Berdasarkan data yang diterima dari Ombudsman RI periode 1 Januari 2016-8 Januari 2017, ada 10.158 aduan yang diterima, 1.200 di antaranya laporan tembusan dari instansi yang diadukan pelayanannya. Berikut ini data aduan warga yang diterima Ombudsman RI selama 2016:

Data pengaduan yang diterima Ombudsman RI 2016 (Heldania Ultri Lubis/detikcom)


SCROLL TO CONTINUE WITH CONTENT

Dari data tabel di atas, Ombudsman melakukan tabulasi pada 16 jenis instansi. Dari 16 instansi tersebut, terlihat 5 instansi yang paling banyak diadukan adalah instansi Pemda sebanyak 4.117 aduan, disusul Kepolisian 1.833 aduan, BUMN/BUMD 715 aduan, Badan Pertanahan Nasional (BPN) 693 aduan, dan instansi pemerintah/kementerian 685 aduan.

"Perlu kami sampaikan bahwa jumlah laporan ke Ombudsman semakin meningkat. Kalau 2015, 6.854 (aduan), meningkat signifikan 2016 lebih dari 10.000, (termasuk) 1.200 tembusan. Yang ditindaklanjuti 45 persen dari 10 ribuan aduan," ujar Ketua Ombudsman Prof Amzulian Rifai di kantornya, Jl HR Rasuna Said, Kuningan, Jakarta Selatan, Rabu (8/2/2017).

Amzulian sedikit merinci, dari 10 ribuan laporan warga yang diterima itu, 386 di antaranya diterima melalui SMS dan layanan aplikasi pesan, seperti WhatsApp, Line, dan Telegram di nomor 0821-37373737. Sebanyak 386 aduan itu terdiri dari 140 penyampaian laporan, 146 permintaan informasi umum, dan 100 permintaan konsultasi.

Sedangkan untuk aduan ke call center 137, yang baru dibuka Ombudsman RI pada 8 Desember 2016, ada 76 penyampaian laporan, 51 konsultasi, dan 297 permintaan informasi umum.

Sementara itu, Wakil Ketua Ombudsman RI Lely Pelitasari Soebekty menjelaskan yang dimaksud laporan tembusan adalah warga langsung mengadu kepada instansi yang diadukan, dengan ditembuskan ke Ombudsman.

"Saya melapor dipersulit soal perizinan, ngurus KTP susah.
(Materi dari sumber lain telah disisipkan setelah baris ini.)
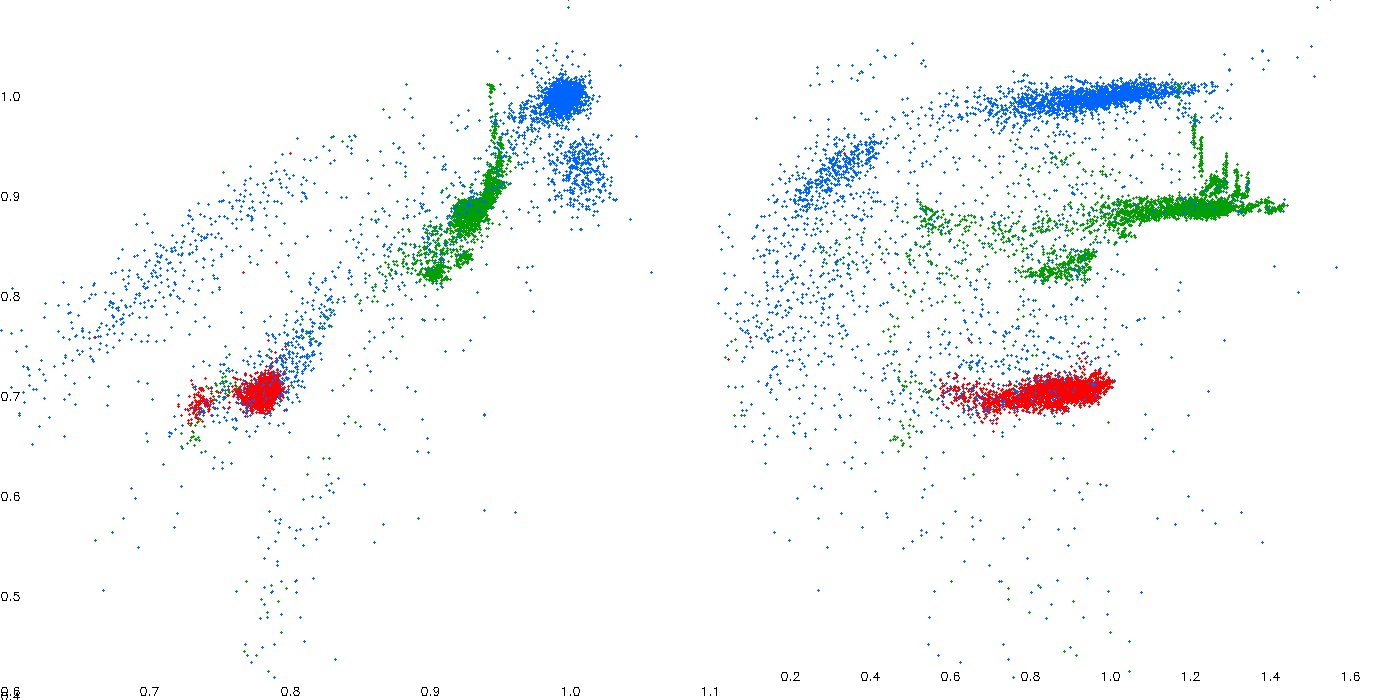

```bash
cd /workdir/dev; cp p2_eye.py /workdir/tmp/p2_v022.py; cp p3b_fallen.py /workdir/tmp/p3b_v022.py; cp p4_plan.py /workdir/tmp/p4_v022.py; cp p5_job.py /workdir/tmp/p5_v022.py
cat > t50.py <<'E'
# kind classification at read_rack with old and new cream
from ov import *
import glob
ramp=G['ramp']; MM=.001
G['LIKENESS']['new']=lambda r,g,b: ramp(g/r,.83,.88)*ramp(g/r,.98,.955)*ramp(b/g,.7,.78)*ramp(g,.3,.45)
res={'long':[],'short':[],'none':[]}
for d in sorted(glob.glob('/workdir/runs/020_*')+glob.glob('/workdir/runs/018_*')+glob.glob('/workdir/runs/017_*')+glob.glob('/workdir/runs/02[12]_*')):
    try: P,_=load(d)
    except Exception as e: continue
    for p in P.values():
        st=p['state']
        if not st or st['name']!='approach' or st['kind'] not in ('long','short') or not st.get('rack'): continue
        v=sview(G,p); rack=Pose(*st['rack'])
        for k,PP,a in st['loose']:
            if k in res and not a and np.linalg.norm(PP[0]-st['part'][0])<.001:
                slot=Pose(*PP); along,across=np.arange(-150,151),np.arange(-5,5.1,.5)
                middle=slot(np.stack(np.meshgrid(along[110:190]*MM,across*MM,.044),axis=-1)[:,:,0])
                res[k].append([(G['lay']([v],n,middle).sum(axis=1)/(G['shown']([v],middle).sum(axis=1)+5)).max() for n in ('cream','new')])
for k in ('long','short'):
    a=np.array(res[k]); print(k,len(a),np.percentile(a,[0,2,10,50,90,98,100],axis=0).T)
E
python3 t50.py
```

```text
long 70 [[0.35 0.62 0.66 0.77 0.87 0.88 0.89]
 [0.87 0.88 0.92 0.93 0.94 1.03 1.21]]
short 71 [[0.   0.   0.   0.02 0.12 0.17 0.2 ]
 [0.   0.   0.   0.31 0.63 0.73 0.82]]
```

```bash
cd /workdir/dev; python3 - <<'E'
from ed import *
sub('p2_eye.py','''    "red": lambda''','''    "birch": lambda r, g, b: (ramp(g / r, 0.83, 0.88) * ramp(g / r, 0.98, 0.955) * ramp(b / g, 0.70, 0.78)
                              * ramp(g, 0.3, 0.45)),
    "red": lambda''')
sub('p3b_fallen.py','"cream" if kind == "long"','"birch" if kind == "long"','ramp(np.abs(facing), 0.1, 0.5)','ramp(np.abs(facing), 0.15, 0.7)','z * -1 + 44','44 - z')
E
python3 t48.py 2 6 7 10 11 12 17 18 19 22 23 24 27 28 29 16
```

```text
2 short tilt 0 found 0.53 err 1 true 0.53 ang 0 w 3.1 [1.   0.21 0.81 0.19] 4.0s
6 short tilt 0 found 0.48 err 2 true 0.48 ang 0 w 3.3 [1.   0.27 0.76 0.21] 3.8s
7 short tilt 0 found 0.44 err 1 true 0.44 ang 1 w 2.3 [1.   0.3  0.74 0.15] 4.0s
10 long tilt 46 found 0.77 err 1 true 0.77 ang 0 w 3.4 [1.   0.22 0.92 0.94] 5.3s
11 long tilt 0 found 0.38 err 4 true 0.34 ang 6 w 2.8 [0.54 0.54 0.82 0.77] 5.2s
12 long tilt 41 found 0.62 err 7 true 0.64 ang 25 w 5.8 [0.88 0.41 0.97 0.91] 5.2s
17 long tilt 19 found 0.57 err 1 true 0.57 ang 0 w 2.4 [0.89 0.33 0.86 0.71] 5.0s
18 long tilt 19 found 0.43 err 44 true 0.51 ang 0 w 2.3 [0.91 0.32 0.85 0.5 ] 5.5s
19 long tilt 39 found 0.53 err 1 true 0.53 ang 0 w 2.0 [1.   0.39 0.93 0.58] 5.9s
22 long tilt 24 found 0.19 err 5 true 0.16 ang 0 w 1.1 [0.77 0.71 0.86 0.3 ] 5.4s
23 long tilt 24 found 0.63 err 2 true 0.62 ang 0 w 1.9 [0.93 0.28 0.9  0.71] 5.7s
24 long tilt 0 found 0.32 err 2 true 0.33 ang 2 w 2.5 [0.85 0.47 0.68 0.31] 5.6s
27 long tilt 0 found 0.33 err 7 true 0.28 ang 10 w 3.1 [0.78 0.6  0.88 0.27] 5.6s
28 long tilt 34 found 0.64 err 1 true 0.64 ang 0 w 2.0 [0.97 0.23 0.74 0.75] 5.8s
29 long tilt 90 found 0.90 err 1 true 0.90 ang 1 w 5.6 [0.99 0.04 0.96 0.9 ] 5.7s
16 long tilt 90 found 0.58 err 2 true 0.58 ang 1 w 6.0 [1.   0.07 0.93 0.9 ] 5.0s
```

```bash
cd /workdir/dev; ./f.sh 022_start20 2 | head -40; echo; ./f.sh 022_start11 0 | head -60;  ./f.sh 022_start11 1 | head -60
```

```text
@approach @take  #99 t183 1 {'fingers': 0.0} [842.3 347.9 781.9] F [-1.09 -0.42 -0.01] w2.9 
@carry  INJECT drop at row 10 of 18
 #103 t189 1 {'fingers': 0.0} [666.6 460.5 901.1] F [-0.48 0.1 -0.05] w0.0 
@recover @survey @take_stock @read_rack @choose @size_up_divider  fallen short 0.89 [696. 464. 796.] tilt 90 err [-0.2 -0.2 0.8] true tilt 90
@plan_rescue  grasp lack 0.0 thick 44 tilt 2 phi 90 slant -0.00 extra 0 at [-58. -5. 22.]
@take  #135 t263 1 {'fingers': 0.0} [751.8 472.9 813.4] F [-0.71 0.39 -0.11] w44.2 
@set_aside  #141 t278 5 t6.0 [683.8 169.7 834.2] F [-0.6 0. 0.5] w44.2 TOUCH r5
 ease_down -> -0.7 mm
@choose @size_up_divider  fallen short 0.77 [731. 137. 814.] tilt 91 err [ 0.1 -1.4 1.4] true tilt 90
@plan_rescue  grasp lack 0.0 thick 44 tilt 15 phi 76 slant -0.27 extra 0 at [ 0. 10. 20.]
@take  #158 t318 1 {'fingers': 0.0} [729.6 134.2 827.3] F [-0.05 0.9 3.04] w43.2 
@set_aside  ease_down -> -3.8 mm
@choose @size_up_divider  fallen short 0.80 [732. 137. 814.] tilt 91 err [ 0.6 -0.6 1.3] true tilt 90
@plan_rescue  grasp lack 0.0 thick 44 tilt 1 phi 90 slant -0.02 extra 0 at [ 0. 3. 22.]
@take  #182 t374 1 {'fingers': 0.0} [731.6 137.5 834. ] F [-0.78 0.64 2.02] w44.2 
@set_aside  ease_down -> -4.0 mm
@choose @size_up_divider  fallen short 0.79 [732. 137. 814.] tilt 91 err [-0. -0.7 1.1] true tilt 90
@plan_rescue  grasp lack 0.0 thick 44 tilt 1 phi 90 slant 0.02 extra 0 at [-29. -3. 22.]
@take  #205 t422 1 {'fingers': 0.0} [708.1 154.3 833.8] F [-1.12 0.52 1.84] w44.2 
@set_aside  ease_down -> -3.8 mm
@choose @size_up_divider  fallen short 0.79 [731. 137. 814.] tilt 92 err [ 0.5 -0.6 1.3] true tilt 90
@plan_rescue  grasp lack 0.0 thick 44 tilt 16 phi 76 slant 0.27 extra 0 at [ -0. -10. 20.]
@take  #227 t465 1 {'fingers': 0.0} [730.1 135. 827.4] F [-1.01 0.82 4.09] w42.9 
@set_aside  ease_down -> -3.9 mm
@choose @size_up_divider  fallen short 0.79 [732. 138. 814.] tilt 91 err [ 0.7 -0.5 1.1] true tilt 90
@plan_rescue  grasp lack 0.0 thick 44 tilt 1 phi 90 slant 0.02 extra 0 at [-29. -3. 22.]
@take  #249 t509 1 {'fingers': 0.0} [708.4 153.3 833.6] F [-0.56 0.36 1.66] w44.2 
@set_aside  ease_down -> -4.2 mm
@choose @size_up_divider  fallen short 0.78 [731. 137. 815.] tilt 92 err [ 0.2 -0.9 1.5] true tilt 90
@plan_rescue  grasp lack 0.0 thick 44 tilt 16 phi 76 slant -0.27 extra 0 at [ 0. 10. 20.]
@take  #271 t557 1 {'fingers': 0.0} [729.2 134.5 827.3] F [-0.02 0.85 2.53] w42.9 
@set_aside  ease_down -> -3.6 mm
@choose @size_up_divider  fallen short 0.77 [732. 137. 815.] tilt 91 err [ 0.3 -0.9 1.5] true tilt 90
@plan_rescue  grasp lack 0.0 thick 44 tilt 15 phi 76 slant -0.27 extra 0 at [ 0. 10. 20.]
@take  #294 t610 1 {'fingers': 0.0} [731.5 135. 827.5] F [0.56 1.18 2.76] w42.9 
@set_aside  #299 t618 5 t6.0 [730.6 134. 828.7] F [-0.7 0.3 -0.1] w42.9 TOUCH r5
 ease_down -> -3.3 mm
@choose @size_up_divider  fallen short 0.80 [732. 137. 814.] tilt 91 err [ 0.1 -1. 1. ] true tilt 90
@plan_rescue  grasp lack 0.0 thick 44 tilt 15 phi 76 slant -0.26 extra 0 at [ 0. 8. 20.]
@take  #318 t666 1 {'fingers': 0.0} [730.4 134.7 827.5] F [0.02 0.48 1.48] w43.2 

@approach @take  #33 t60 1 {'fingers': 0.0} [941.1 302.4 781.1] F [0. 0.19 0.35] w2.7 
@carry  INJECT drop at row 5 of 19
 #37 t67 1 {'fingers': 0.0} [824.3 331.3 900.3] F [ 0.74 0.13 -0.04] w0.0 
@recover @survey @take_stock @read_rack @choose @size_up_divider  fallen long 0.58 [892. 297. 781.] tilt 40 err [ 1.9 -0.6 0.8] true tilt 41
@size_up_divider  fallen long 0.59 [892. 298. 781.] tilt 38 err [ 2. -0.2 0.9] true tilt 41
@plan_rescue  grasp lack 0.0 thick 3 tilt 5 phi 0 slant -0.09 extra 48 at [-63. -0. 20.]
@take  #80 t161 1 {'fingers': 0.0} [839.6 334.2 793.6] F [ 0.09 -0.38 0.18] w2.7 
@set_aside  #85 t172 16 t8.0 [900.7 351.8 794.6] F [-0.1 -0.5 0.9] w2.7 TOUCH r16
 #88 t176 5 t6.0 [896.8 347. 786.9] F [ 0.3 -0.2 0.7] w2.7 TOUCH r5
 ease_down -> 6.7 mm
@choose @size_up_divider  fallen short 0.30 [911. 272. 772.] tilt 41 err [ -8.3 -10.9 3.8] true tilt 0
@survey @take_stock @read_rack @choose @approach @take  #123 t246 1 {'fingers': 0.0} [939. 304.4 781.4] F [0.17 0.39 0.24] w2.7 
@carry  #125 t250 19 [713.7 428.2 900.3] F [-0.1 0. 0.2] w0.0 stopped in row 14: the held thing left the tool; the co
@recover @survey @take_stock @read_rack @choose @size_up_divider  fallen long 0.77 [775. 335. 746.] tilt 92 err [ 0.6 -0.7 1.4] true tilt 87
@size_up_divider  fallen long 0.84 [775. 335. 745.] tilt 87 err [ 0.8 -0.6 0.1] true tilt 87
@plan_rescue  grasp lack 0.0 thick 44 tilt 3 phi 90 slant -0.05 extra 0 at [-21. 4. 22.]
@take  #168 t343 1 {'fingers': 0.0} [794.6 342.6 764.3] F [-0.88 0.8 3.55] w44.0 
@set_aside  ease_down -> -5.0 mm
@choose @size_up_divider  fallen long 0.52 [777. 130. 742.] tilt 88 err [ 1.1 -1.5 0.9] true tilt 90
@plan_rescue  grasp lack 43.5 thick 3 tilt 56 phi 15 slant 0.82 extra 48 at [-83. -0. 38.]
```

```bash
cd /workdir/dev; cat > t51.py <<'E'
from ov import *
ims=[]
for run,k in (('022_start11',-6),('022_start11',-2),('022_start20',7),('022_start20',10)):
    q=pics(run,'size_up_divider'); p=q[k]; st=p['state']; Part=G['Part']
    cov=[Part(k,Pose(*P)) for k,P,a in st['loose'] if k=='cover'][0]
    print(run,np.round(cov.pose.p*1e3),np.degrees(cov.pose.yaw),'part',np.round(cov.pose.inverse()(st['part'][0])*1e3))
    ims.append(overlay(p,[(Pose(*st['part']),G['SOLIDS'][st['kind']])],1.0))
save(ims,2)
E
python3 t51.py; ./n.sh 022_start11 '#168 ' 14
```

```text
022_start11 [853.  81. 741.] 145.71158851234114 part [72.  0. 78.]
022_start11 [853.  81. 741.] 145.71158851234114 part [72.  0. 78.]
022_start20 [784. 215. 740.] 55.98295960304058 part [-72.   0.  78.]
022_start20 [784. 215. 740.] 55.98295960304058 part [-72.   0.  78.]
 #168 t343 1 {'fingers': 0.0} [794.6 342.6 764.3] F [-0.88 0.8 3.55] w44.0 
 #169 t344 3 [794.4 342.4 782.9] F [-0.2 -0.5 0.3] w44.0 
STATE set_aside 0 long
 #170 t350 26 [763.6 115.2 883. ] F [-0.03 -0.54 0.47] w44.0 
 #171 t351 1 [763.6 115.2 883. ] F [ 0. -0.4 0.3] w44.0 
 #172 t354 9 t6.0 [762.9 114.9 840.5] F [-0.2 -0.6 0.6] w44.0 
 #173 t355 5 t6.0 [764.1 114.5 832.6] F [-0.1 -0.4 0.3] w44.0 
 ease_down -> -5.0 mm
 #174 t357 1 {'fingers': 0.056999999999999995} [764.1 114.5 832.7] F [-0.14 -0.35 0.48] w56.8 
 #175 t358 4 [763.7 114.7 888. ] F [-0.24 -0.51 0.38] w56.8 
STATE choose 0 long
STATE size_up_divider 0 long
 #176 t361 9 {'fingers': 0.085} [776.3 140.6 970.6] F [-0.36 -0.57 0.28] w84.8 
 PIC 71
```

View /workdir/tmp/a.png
Jadi itu kan Mendagri yang dilaporkan. Surat pengaduan contoh kepada yang terhormat Mendagri, di bawahnya ada surat tembusan kan, tembusan kepada Ombudsman. Jadi melaporkan ke instansi terkait dan ditembuskannya ke Ombudsman. Nanti, jika tidak ditindaklanjuti oleh instansi terkait, baru kami tindak lanjuti," jelas Lely.

Sebelum Juli 2016, lanjutnya, pengaduan dengan tembusan dari instansi pada Ombudsman tidak direspons. Tapi sekarang, untuk peningkatan pelayanan, aduan itu akan direspons.

"Respons dengan mengucapkan terima kasih. Kami sarankan menunggu proses di instansi terkait. Itu sebenarnya surat tembusan bukan kewajiban Ombudsman merespons surat tembusan, tapi untuk pelayanan lebih baik sudah kami respons," papar Lely.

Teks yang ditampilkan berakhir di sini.